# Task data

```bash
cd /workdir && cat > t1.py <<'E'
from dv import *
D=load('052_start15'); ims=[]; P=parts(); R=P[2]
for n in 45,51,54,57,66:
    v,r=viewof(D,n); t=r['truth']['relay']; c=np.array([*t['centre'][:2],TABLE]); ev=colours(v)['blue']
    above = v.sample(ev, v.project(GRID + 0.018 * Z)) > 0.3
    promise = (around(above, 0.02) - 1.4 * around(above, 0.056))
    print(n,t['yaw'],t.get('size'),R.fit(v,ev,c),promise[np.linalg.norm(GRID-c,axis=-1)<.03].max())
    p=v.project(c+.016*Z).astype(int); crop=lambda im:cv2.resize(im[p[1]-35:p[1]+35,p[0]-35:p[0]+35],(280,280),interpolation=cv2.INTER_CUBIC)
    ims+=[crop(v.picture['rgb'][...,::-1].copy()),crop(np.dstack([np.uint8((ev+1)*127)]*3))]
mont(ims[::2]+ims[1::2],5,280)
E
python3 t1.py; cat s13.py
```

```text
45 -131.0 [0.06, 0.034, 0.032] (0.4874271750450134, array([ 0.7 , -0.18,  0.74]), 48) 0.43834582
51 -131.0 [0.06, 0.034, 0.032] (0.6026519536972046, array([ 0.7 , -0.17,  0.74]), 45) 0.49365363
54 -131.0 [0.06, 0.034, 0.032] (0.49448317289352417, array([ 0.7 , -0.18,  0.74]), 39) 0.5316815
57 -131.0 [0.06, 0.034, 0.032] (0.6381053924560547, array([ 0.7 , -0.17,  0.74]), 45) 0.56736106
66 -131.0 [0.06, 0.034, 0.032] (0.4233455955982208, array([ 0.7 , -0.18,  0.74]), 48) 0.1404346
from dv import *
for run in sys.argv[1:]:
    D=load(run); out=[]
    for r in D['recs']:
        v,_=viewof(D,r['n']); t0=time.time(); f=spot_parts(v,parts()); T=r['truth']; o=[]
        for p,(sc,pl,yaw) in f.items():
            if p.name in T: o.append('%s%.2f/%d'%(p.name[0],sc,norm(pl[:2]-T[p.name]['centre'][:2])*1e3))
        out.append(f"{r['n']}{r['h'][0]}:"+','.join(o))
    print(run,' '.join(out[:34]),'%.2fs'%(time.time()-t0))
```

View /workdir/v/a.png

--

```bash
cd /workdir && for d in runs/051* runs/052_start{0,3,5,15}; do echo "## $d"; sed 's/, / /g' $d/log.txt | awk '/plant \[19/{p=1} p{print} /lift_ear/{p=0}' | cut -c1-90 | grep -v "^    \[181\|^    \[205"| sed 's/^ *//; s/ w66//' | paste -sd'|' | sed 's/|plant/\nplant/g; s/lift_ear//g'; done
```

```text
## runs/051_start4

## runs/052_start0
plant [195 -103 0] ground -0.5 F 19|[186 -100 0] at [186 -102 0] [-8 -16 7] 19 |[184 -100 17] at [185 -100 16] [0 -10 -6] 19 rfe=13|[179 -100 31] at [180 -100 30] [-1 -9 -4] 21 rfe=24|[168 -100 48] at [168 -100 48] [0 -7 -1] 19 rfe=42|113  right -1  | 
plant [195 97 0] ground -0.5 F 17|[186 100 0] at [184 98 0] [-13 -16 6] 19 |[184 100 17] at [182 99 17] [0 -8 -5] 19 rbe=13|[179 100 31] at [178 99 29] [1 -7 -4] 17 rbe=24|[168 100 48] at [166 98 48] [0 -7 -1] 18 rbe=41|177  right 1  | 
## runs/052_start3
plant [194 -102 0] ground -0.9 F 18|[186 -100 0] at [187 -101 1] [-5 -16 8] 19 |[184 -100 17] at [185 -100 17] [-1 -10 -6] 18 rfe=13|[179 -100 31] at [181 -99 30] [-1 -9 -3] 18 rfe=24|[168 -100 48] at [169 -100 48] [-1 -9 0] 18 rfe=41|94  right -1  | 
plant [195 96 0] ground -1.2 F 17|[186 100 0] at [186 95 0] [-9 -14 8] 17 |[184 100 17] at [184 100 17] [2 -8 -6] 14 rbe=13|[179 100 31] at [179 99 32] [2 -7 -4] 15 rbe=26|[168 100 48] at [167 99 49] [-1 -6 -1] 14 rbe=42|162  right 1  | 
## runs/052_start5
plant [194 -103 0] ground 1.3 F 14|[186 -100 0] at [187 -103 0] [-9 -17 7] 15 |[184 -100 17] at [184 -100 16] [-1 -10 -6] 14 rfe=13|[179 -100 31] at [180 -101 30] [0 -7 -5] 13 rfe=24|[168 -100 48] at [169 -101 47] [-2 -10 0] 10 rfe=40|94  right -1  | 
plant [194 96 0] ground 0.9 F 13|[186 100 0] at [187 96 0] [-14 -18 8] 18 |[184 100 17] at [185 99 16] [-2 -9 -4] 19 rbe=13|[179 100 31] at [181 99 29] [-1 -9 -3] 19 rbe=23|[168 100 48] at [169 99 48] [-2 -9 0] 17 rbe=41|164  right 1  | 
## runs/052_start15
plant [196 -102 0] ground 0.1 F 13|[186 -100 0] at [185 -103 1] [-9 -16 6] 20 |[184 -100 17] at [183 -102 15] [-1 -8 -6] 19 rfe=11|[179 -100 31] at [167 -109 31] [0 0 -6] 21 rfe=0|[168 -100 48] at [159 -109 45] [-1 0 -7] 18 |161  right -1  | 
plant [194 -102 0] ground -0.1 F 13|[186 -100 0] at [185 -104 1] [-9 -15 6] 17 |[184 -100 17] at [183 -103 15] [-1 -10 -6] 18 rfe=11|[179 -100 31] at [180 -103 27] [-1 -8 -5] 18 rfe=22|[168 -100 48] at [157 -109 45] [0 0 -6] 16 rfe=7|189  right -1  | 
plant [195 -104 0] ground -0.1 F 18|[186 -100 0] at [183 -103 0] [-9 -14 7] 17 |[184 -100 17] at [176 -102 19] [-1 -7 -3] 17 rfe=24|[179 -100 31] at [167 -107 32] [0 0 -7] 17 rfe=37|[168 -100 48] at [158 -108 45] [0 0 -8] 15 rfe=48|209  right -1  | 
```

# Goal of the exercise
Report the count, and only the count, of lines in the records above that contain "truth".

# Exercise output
2